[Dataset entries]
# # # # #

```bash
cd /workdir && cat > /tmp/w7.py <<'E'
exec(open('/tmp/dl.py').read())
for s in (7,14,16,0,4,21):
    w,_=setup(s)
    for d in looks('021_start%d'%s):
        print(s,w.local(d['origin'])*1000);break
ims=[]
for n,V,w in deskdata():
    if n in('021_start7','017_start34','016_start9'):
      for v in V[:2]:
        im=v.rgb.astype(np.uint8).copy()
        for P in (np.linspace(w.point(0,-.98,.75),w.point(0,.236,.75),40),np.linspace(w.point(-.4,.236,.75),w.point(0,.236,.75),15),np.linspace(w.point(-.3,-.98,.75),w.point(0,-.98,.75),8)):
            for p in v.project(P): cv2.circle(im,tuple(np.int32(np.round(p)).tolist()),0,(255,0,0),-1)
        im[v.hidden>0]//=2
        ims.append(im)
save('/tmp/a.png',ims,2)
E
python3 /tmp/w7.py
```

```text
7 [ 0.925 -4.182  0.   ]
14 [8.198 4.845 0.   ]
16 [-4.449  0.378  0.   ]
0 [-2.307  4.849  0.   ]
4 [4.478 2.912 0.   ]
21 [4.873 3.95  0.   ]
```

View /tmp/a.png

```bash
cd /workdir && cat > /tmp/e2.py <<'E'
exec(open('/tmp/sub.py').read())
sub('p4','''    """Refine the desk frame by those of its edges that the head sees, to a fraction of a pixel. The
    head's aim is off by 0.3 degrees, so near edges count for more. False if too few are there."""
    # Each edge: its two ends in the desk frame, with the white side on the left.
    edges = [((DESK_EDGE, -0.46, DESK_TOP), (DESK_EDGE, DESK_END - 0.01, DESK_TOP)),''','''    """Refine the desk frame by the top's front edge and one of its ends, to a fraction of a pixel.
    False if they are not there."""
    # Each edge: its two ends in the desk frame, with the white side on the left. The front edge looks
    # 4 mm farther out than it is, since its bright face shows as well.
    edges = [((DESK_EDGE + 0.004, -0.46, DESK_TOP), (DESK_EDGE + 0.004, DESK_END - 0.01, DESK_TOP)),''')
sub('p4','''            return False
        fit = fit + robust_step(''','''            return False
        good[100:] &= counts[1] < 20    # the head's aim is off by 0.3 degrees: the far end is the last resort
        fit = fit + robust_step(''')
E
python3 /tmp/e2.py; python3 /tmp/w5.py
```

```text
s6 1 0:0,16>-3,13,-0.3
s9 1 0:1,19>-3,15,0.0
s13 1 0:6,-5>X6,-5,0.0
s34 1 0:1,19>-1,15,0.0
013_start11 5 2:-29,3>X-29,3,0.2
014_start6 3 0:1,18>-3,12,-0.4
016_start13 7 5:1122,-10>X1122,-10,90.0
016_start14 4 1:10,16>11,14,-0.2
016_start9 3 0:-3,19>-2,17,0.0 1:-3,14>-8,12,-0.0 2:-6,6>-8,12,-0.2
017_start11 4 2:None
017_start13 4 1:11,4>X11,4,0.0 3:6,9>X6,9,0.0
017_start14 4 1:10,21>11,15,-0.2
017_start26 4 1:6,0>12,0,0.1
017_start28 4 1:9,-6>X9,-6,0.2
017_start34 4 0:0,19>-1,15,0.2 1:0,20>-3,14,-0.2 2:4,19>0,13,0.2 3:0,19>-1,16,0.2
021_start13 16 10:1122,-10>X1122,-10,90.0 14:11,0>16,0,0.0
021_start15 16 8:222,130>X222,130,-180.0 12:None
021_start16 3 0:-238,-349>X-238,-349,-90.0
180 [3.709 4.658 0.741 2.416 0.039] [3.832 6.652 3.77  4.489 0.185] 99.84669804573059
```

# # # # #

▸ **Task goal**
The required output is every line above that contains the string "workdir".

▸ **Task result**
cd /workdir && cat > /tmp/w7.py <<'E'
cd /workdir && cat > /tmp/e2.py <<'E'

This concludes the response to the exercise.